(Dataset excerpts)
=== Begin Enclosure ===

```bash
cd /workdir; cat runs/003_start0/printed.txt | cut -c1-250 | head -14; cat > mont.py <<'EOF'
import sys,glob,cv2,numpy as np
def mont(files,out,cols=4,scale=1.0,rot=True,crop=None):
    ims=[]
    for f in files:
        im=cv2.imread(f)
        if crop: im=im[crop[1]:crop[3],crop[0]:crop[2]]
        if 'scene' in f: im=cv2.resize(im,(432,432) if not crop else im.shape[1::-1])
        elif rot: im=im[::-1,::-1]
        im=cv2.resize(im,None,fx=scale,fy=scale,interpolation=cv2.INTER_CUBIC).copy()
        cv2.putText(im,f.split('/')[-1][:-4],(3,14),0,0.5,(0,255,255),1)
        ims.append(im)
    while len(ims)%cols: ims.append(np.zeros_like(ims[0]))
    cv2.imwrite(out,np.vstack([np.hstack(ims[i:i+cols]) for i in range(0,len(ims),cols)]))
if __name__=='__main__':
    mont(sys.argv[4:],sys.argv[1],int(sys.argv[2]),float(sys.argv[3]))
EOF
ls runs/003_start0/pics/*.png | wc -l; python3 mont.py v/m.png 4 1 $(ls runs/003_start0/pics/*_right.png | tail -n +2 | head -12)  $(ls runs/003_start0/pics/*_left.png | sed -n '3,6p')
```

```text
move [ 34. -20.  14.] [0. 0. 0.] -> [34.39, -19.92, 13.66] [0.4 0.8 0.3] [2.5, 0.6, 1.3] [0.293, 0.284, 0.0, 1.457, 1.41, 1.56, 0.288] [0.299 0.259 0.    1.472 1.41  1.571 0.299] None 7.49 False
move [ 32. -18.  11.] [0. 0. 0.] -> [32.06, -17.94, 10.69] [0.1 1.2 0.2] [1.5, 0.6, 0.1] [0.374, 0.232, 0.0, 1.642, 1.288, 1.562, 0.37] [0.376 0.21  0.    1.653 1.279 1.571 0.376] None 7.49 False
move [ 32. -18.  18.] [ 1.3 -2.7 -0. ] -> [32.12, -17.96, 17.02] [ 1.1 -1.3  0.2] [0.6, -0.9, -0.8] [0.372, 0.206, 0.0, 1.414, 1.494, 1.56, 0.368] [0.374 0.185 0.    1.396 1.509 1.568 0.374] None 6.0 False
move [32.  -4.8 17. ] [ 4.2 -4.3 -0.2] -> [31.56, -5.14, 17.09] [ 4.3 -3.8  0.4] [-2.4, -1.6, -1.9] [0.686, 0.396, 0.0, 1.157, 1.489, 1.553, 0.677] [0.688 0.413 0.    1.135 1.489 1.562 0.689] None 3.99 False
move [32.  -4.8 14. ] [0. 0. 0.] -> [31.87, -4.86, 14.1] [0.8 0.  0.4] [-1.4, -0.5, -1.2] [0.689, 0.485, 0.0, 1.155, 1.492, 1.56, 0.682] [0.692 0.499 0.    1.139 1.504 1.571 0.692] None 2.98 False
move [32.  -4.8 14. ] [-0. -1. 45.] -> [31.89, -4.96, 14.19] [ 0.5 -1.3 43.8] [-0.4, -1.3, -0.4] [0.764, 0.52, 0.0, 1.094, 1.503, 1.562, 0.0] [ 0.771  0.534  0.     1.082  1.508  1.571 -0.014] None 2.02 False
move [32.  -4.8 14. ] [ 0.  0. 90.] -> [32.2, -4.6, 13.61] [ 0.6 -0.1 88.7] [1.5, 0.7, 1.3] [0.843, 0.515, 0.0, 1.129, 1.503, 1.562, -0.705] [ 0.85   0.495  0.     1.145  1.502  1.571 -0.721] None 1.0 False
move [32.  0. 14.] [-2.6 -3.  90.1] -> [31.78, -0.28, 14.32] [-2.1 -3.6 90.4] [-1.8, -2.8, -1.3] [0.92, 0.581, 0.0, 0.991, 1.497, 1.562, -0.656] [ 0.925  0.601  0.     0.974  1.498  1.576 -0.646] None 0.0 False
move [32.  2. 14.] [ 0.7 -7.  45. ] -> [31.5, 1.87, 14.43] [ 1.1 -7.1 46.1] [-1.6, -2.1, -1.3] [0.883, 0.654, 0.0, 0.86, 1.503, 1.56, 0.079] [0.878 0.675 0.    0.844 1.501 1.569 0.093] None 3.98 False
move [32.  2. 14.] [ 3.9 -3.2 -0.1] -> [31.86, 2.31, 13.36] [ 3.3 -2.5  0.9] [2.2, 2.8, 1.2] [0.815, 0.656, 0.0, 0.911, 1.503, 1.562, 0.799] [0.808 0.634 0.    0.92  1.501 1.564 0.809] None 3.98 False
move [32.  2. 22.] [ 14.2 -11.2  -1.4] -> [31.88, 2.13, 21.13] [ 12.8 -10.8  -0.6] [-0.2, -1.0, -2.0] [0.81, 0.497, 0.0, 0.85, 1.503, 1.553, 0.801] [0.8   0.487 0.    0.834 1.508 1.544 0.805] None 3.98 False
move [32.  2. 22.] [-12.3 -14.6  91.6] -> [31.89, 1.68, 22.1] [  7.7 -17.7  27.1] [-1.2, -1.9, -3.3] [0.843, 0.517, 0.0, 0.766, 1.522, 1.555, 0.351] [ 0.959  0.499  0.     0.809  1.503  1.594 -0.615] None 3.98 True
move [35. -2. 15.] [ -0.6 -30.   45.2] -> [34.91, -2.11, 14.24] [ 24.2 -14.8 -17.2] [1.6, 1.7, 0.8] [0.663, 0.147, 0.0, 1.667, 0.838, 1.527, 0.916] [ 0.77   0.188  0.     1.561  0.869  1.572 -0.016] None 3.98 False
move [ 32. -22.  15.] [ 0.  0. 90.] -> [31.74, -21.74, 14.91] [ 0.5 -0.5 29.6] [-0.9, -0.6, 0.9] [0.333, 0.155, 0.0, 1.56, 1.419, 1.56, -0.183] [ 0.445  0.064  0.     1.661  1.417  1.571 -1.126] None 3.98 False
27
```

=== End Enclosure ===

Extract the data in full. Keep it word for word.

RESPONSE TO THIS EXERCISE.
```bash
cd /workdir; cat runs/003_start0/printed.txt | cut -c1-250 | head -14; cat > mont.py <<'EOF'
import sys,glob,cv2,numpy as np
def mont(files,out,cols=4,scale=1.0,rot=True,crop=None):
    ims=[]
    for f in files:
        im=cv2.imread(f)
        if crop: im=im[crop[1]:crop[3],crop[0]:crop[2]]
        if 'scene' in f: im=cv2.resize(im,(432,432) if not crop else im.shape[1::-1])
        elif rot: im=im[::-1,::-1]
        im=cv2.resize(im,None,fx=scale,fy=scale,interpolation=cv2.INTER_CUBIC).copy()
        cv2.putText(im,f.split('/')[-1][:-4],(3,14),0,0.5,(0,255,255),1)
        ims.append(im)
    while len(ims)%cols: ims.append(np.zeros_like(ims[0]))
    cv2.imwrite(out,np.vstack([np.hstack(ims[i:i+cols]) for i in range(0,len(ims),cols)]))
if __name__=='__main__':
    mont(sys.argv[4:],sys.argv[1],int(sys.argv[2]),float(sys.argv[3]))
EOF
ls runs/003_start0/pics/*.png | wc -l; python3 mont.py v/m.png 4 1 $(ls runs/003_start0/pics/*_right.png | tail -n +2 | head -12)  $(ls runs/003_start0/pics/*_left.png | sed -n '3,6p')
```

```text
move [ 34. -20.  14.] [0. 0. 0.] -> [34.39, -19.92, 13.66] [0.4 0.8 0.3] [2.5, 0.6, 1.3] [0.293, 0.284, 0.0, 1.457, 1.41, 1.56, 0.288] [0.299 0.259 0.    1.472 1.41  1.571 0.299] None 7.49 False
move [ 32. -18.  11.] [0. 0. 0.] -> [32.06, -17.94, 10.69] [0.1 1.2 0.2] [1.5, 0.6, 0.1] [0.374, 0.232, 0.0, 1.642, 1.288, 1.562, 0.37] [0.376 0.21  0.    1.653 1.279 1.571 0.376] None 7.49 False
move [ 32. -18.  18.] [ 1.3 -2.7 -0. ] -> [32.12, -17.96, 17.02] [ 1.1 -1.3  0.2] [0.6, -0.9, -0.8] [0.372, 0.206, 0.0, 1.414, 1.494, 1.56, 0.368] [0.374 0.185 0.    1.396 1.509 1.568 0.374] None 6.0 False
move [32.  -4.8 17. ] [ 4.2 -4.3 -0.2] -> [31.56, -5.14, 17.09] [ 4.3 -3.8  0.4] [-2.4, -1.6, -1.9] [0.686, 0.396, 0.0, 1.157, 1.489, 1.553, 0.677] [0.688 0.413 0.    1.135 1.489 1.562 0.689] None 3.99 False
move [32.  -4.8 14. ] [0. 0. 0.] -> [31.87, -4.86, 14.1] [0.8 0.  0.4] [-1.4, -0.5, -1.2] [0.689, 0.485, 0.0, 1.155, 1.492, 1.56, 0.682] [0.692 0.499 0.    1.139 1.504 1.571 0.692] None 2.98 False
move [32.  -4.8 14. ] [-0. -1. 45.] -> [31.89, -4.96, 14.19] [ 0.5 -1.3 43.8] [-0.4, -1.3, -0.4] [0.764, 0.52, 0.0, 1.094, 1.503, 1.562, 0.0] [ 0.771  0.534  0.     1.082  1.508  1.571 -0.014] None 2.02 False
move [32.  -4.8 14. ] [ 0.  0. 90.] -> [32.2, -4.6, 13.61] [ 0.6 -0.1 88.7] [1.5, 0.7, 1.3] [0.843, 0.515, 0.0, 1.129, 1.503, 1.562, -0.705] [ 0.85   0.495  0.     1.145  1.502  1.571 -0.721] None 1.0 False
move [32.  0. 14.] [-2.6 -3.  90.1] -> [31.78, -0.28, 14.32] [-2.1 -3.6 90.4] [-1.8, -2.8, -1.3] [0.92, 0.581, 0.0, 0.991, 1.497, 1.562, -0.656] [ 0.925  0.601  0.     0.974  1.498  1.576 -0.646] None 0.0 False
move [32.  2. 14.] [ 0.7 -7.  45. ] -> [31.5, 1.87, 14.43] [ 1.1 -7.1 46.1] [-1.6, -2.1, -1.3] [0.883, 0.654, 0.0, 0.86, 1.503, 1.56, 0.079] [0.878 0.675 0.    0.844 1.501 1.569 0.093] None 3.98 False
move [32.  2. 14.] [ 3.9 -3.2 -0.1] -> [31.86, 2.31, 13.36] [ 3.3 -2.5  0.9] [2.2, 2.8, 1.2] [0.815, 0.656, 0.0, 0.911, 1.503, 1.562, 0.799] [0.808 0.634 0.    0.92  1.501 1.564 0.809] None 3.98 False
move [32.  2. 22.] [ 14.2 -11.2  -1.4] -> [31.88, 2.13, 21.13] [ 12.8 -10.8  -0.6] [-0.2, -1.0, -2.0] [0.81, 0.497, 0.0, 0.85, 1.503, 1.553, 0.801] [0.8   0.487 0.    0.834 1.508 1.544 0.805] None 3.98 False
move [32.  2. 22.] [-12.3 -14.6  91.6] -> [31.89, 1.68, 22.1] [  7.7 -17.7  27.1] [-1.2, -1.9, -3.3] [0.843, 0.517, 0.0, 0.766, 1.522, 1.555, 0.351] [ 0.959  0.499  0.     0.809  1.503  1.594 -0.615] None 3.98 True
move [35. -2. 15.] [ -0.6 -30.   45.2] -> [34.91, -2.11, 14.24] [ 24.2 -14.8 -17.2] [1.6, 1.7, 0.8] [0.663, 0.147, 0.0, 1.667, 0.838, 1.527, 0.916] [ 0.77   0.188  0.     1.561  0.869  1.572 -0.016] None 3.98 False
move [ 32. -22.  15.] [ 0.  0. 90.] -> [31.74, -21.74, 14.91] [ 0.5 -0.5 29.6] [-0.9, -0.6, 0.9] [0.333, 0.155, 0.0, 1.56, 1.419, 1.56, -0.183] [ 0.445  0.064  0.     1.661  1.417  1.571 -1.126] None 3.98 False
27
```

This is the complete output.